Labeling images. Image is is represented as a vector and the description as a sequence of text

Question 6

RNN sequence to vector example

Answer 6

Sentiment analysis. Sequence of text (e.g movie review) output is a vector [.90, .10] indicating how good or bad the movie was

Question 7

Example of RNN sequence to sequence transduction

Answer 7

Language translation

Question 8

What is the notable characteristic of sequence input?

Answer 8

It has some defined ordering

Question 9

Downsides of RNNs?

Answer 9

1) they’re slow to train. 2) they don’t deal with long sequences too well

Question 10

What happens when RNNs process too long of sequences?

Answer 10

The gradients either vanish or explode

Question 11

What is a consequence of RNNs being too slow to train?

Answer 11

We end up using a truncated version of backprop, and even then that is too slow

Question 12

LSTM networks replace neurons with what?

Answer 12

An LSTM cell

Question 13

LSTMs and RNNs relationship to GPUs

Answer 13

Their data must be processed sequentially.
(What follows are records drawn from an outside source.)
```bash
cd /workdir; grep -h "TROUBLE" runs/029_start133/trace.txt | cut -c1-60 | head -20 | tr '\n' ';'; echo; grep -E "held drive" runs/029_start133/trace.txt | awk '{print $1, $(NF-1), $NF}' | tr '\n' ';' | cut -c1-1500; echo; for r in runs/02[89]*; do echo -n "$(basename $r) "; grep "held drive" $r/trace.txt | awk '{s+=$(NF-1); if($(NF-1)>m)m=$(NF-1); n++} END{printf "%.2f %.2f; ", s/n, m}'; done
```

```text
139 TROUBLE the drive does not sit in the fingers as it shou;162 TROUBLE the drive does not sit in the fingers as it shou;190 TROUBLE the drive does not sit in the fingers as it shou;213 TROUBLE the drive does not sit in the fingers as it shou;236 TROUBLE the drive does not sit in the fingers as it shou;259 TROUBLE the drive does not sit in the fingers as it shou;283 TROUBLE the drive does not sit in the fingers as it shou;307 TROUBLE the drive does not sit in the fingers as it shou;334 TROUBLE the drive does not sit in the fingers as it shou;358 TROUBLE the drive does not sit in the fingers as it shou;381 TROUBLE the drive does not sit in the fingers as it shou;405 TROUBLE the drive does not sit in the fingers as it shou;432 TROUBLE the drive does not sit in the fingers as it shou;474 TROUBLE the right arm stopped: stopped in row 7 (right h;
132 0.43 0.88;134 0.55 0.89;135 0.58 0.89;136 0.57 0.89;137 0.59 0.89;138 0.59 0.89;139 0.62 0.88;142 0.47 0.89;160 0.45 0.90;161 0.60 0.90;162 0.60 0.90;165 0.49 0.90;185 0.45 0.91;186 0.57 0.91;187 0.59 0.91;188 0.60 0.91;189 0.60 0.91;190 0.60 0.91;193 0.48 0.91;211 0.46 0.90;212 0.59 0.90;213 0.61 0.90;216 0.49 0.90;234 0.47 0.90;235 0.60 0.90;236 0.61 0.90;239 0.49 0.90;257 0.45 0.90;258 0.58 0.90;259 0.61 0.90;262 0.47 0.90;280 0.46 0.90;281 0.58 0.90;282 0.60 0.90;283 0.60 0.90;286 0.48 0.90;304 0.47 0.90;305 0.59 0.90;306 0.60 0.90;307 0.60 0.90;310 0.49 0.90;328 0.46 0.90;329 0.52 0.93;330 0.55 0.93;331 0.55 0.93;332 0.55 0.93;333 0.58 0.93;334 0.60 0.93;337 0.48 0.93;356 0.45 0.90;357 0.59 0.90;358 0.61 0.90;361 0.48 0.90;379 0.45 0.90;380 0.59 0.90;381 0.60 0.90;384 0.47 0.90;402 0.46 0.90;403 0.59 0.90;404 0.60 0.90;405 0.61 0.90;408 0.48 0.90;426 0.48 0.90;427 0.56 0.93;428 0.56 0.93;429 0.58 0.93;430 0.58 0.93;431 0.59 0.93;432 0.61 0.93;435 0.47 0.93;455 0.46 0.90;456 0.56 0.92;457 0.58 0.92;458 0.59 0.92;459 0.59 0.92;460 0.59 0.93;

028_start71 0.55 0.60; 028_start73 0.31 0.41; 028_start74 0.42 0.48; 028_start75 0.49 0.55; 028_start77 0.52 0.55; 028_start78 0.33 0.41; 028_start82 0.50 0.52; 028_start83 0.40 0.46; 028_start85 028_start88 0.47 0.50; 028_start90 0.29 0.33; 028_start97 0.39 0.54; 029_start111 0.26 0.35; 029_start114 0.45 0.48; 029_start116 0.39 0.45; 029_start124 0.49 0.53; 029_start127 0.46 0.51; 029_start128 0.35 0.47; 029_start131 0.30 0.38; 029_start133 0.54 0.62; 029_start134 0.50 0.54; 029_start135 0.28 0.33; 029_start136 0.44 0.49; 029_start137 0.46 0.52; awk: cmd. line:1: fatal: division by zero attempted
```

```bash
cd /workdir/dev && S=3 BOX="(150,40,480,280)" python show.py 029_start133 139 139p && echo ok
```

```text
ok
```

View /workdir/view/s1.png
Meaning the output of one neuron must be used in the input for the next neuron. This makes it impossible to take advantage of GPUs being designed for parallel computation

Question 14

Like RNNs, transformers use what architecture?

Answer 14

An encoder decoder architecture

Question 15

GloVe

Answer 15

An unsupervised learning algorithm for obtaining vector representations for words

Question 16

Embedding space

Answer 16

Maps a word (e.g “dog”) to a vector e.g [0.22, 0.73, 0.87, 0.17,…]

Question 17

Why do transformers need the inputs to have positional encoding added to them?

Answer 17

Because unlike other architectures, the transformer doesn’t use recurrence or convolution and instead takes each data point originally as independent from each other [explain this from two different angles]

But on a more logical level this is necessary because orderingmatters in sequences. “The dog ate the cat” has a didferneemt meaning from “the cat ate the dog”. [and presumably knowing the order of dog and cat matters for the output language, because each different output language may order subject and objects differently]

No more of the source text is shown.